FILM In taking on the subject of family in the documentary October Country, co-directors Michael Palmieri and Donal Mosher face some imposing specters, and I'm not just talking about the varied stories of the Mosher family, who step in front of the camera. If there's any micro-genre within documentary that has become embattled over the past decade, it's the family portrait, thanks to controversial or contentious works such as Andrew Jarecki's Capturing the Friedmans and Jonathan Caouette's Tarnation (both from 2003), son-of-Gray Gardens freakouts which incited claims of exploitation and sensationalism on their paths to a larger public profile.
Palmieri's and Mosher's movie is a quieter work, yet it isn't folksy in a complacent Sundance manner, either. (It's worth noting that October Country has picked up its fest-circuit awards outside of Park City.) The list of the maladies plaguing the Mosher clan physical abuse, drug abuse, war trauma, custody battles, and abortion, to name a handful would provoke an ambulance-chasing impulse in some filmmakers, blood ties be damned. But Palmieri (who edited and did cinematography) and Mosher (a former San Francisco resident whose photo essays on his family were shown at Artists' Television Access) realize these are common American problems, and their treatment of them is at once deeper and more ephemeral. They use the passage of a year from one Halloween to the next to reveal the changes wrought or evident on a person's face, and when they can, a person's life.

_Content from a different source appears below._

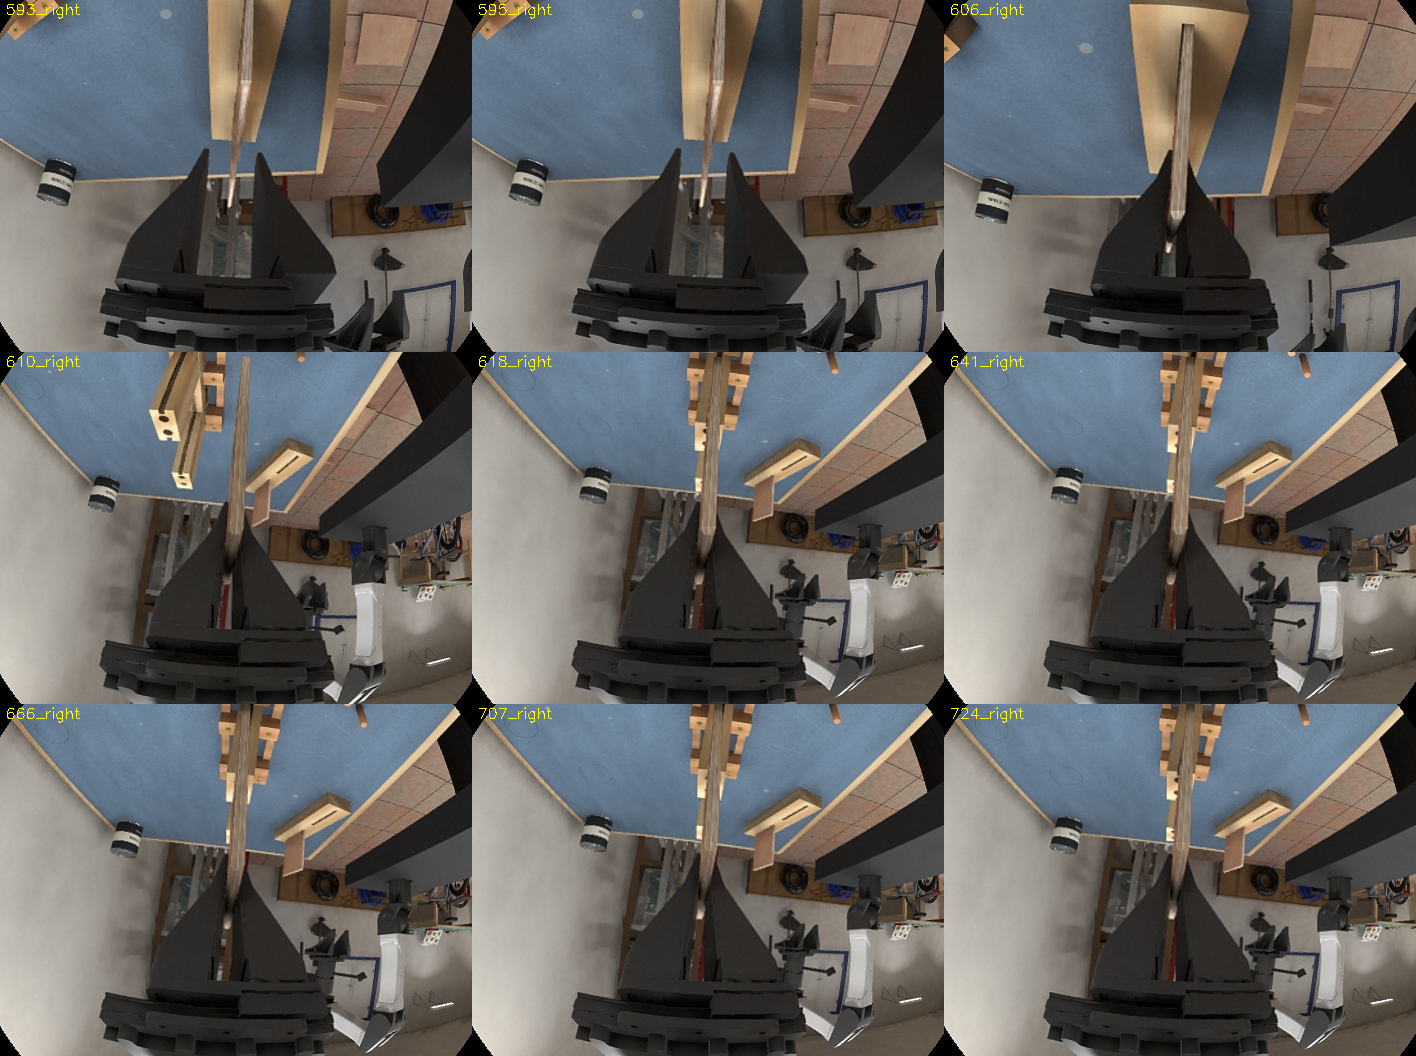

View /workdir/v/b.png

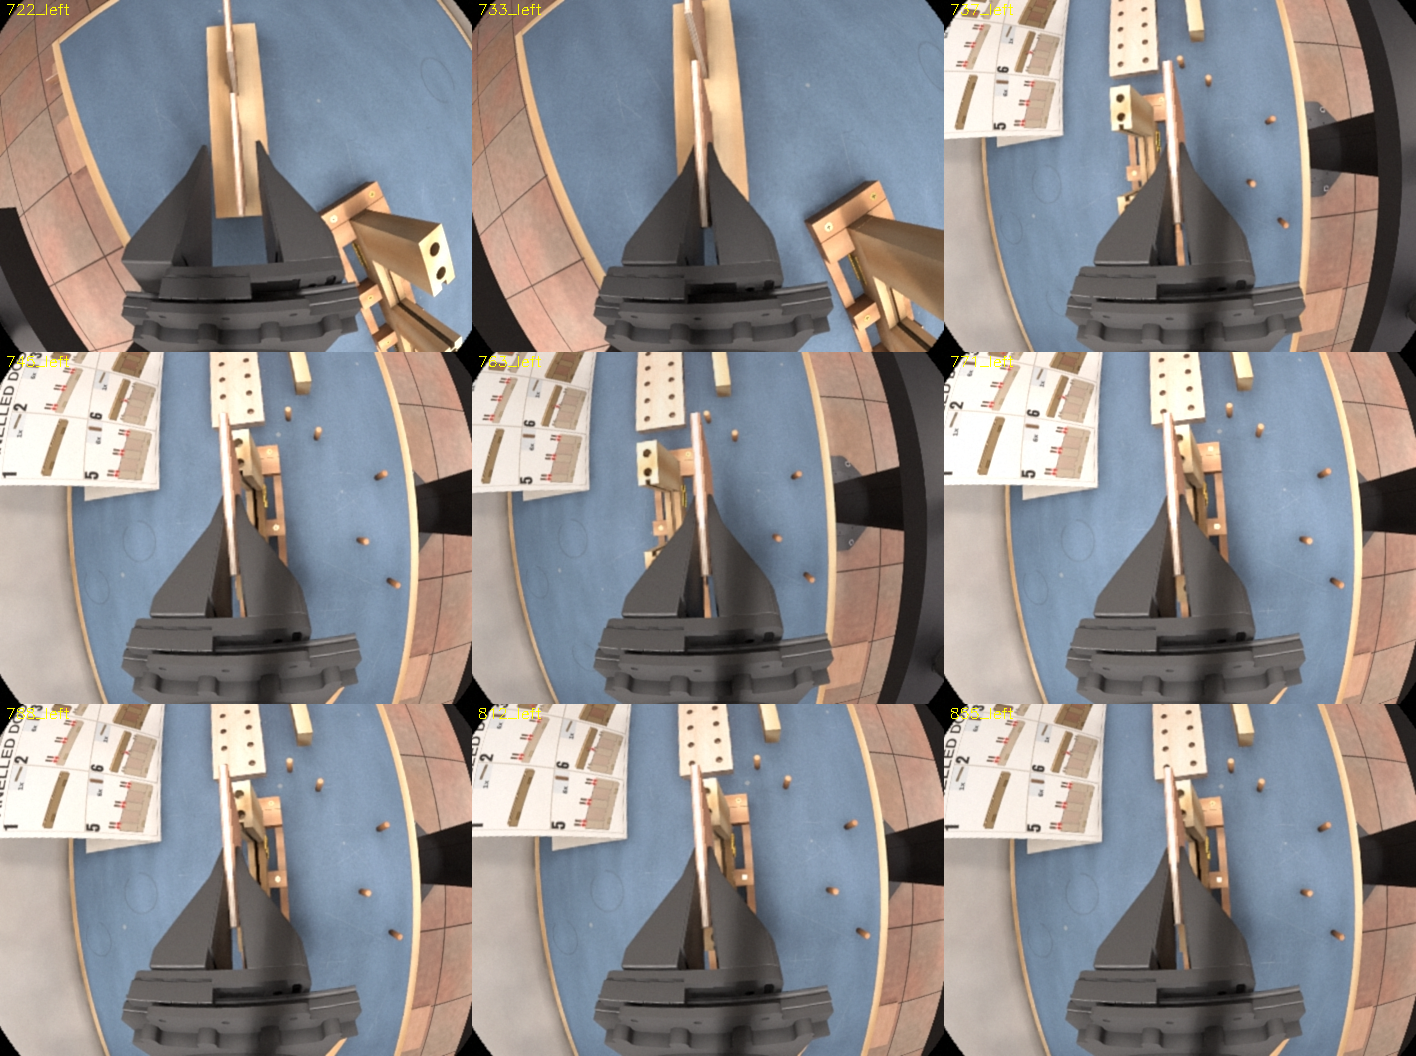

While volatile men have left a mark on the Mosher women, October Country makes a quiet case for the family as an enduring matriarchy by beginning with introductions of its female generations: grandmother Dottie, daughter Donna, granddaughters Daneal and Desi, and infant great-granddaughter Ruby. (Wiccan sister-in-law Deniece soon hovers at the fringes of the domestic drama, in semi-alignment with co-director Donal's Halloween framework.) Tweenage Desi is the film's chief scene-stealer, through gruff observation rather than cutesy antics. "Videogames don't really make you smarter, but they make your hands move faster," she observes minutes into the film, describing the hobby as "education for your fingers." The stoic and sole father of the house is Vietnam vet Don. Foster son Chris deploys his callow charm while nursing penchants for pill popping, weed dealing, and shoplifting. By film's end his masculine good looks show signs of giving way to gauntness and gender ambiguity.
October Country has a light touch, rarely giving way to easy associations, and avoiding the reality television ploy of inciting arguments in all but one scene. Its look at Daneal's young motherhood is just a side of a many-sided die, yet more perceptive than whole hours devoted to the subject by MTV documentaries. Cigarettes in hand, Dottie, Donna, and Daneal hold forth on life, while the camera lights upon abandoned GED books and other forms of abandonment signified by clutter. If this sounds grim, the beauty of the cinematography attuned to the colors of fall and winter and the beauty of these people and their home offsets the futility and depression. The structure of the story is loose enough to allow the filmmakers to sync up with Desi's playful creativity and droll truths ("Nobody is fighting for anything" in the war, she notes later on) and the harsh American irony within Don's fear of 4th of July fireworks.
This is the kind of documentary that looks closely enough to notice the sensitivity on a person's face after she has been forced to break one of her creeds. Yet Mosher and Palmieri are selective as to when they allow their point-of-view to merge with that of the person on camera, only allowing this to happen once the family has become more familiar to the viewer.